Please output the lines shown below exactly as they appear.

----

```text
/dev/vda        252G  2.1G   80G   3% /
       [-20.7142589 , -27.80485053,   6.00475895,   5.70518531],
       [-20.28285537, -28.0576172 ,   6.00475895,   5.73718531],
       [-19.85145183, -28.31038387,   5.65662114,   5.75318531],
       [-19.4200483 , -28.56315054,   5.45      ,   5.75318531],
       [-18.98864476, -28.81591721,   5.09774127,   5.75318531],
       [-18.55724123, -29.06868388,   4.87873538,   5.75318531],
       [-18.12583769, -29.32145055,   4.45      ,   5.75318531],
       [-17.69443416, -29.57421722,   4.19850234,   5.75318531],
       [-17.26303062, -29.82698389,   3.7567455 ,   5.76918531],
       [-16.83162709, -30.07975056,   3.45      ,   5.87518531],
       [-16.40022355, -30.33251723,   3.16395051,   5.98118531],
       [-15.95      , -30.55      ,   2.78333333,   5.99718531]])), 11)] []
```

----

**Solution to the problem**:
```text
/dev/vda        252G  2.1G   80G   3% /
       [-20.7142589 , -27.80485053,   6.00475895,   5.70518531],
       [-20.28285537, -28.0576172 ,   6.00475895,   5.73718531],
       [-19.85145183, -28.31038387,   5.65662114,   5.75318531],
       [-19.4200483 , -28.56315054,   5.45      ,   5.75318531],
       [-18.98864476, -28.81591721,   5.09774127,   5.75318531],
       [-18.55724123, -29.06868388,   4.87873538,   5.75318531],
       [-18.12583769, -29.32145055,   4.45      ,   5.75318531],
       [-17.69443416, -29.57421722,   4.19850234,   5.75318531],
       [-17.26303062, -29.82698389,   3.7567455 ,   5.76918531],
       [-16.83162709, -30.07975056,   3.45      ,   5.87518531],
       [-16.40022355, -30.33251723,   3.16395051,   5.98118531],
       [-15.95      , -30.55      ,   2.78333333,   5.99718531]])), 11)] []
```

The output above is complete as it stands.